Pembangunan infrastruktur telekomunikasi itu masuk ke keberhasilan paradigma pembangunan untuk semua yang memerlukan beberapa prasyarat. Yakni perbaikan kemakmuran dan kualitas hidup rakyat secara merata, yang ditentukan oleh ketersediaan infrastruktur mendasar.
Namun, koordinator Working Group on Restructuring Power Sector (WGRPS) Febby Tumiwa menilai, target telepon dan internet pedesaan di 2010, harus berhadapan dengan realitas masih rendahnya rasio elektrifikasi nasional.
Pasalnya, hingga kini, rasio elektrifikasi yang mencerminakan ketersambungan listrik di masyarakat baru 65%.

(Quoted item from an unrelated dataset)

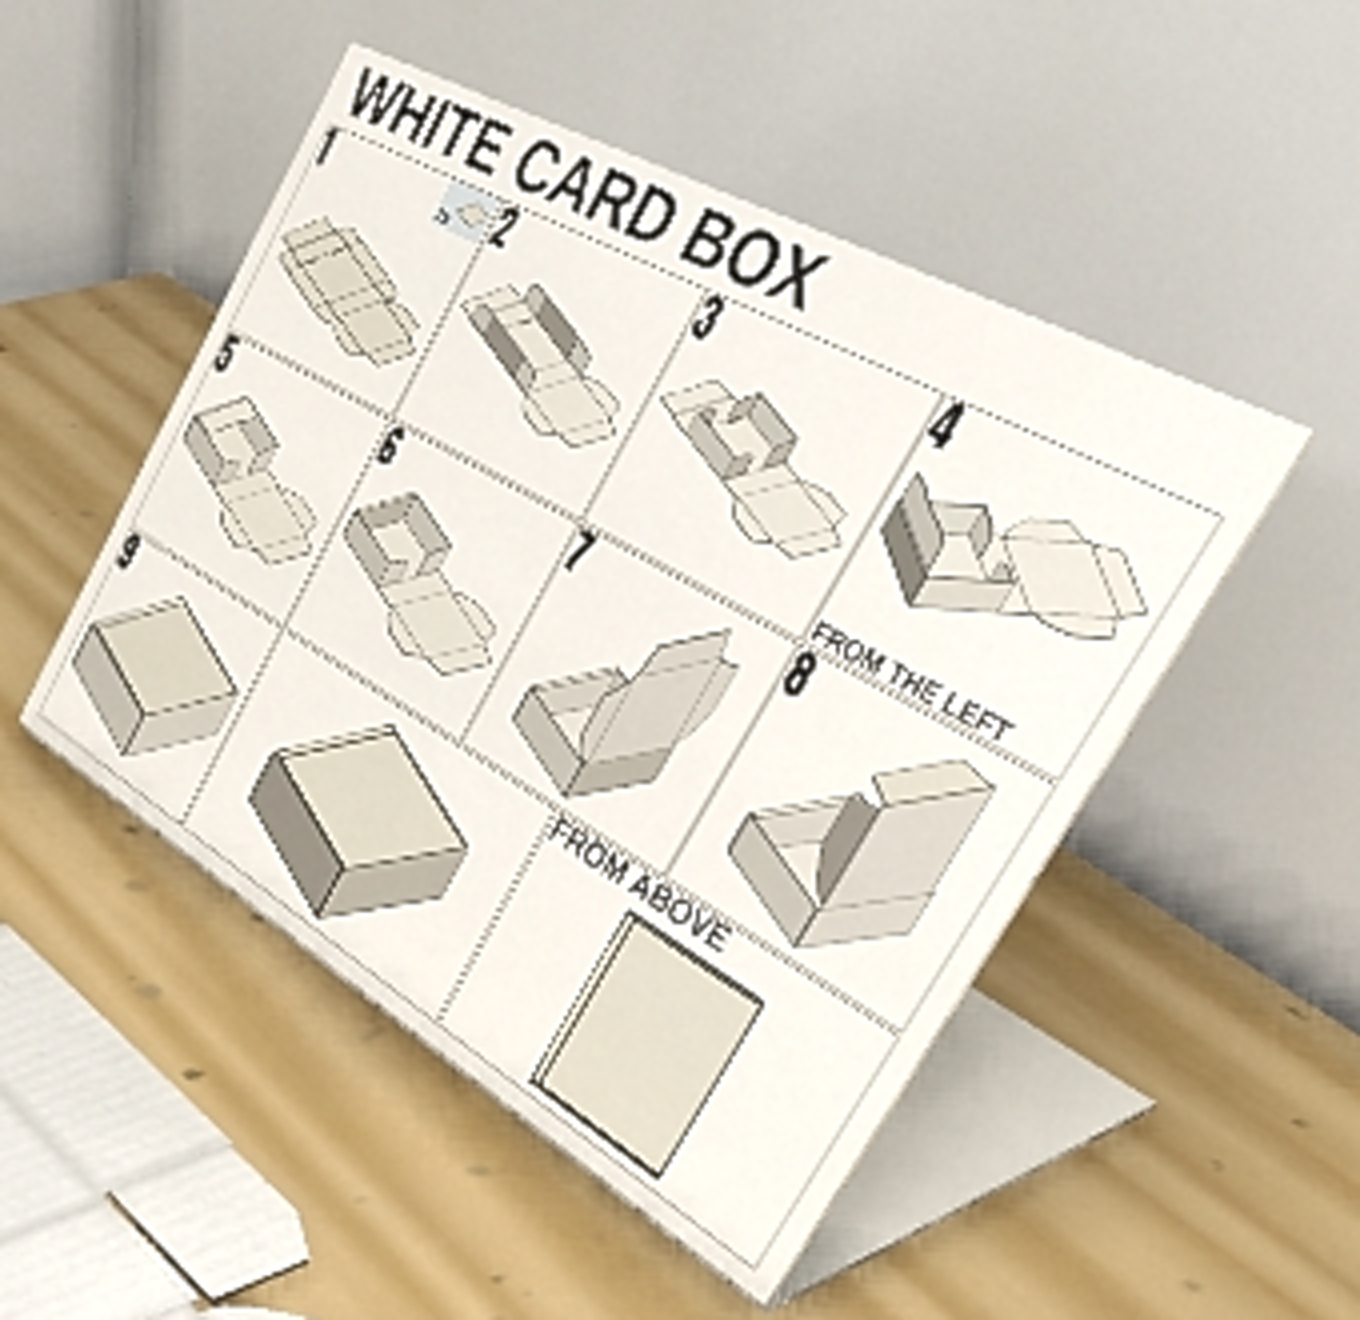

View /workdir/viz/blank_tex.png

“Kalau mau berpikir rasional, sangat sulit untuk merealisasikan target itu. Karena rasio elektrifikasi masih rendah. Target 2020 untuk 100% elektrifikasi saja masih belum tentu terealisasi.”
Solar cell
Berbeda dengan Febby, Kepala Pusat Komunikasi Publik Depkominfo Gatot S Dewa Broto optimistis bahwa target penyediaan telepon dan internet di semua daerah pada akhir 2010 dapat terwujud tanpa halangan listrik.
Pasalnya, sistem yang tengah dibangun oleh Departemen Komunikasi dan Informatika (Depkominfo) untuk pengadaan penyediaan jasa akses telekomunikasi perdesaan (universal service obligation/USO) menggunakn sistem solar cell (energi matahari).
“Soalnya sistemnya itu pakai solar cell. Operator yang memenangi tender USO inilah yang bertanggung jawab untuk membangun solar cell-nya. Jadi akses listrik tidak jadi kendala,” tegasnya.
Dia lalu merujuk desa yang telah berhasil menerapkan sistem itu, di Bengkulu Utara. Salah satu desa di Kecamatan Lais itu bisa mendapatkan fasilitas telepon meskipun tidak ada ketersediaan listrik di daerahnya.
Operator yang memenangi tender USO di daerah itu membangun sarana solar cell agar fasilitas telepon dapat diaplikasikan.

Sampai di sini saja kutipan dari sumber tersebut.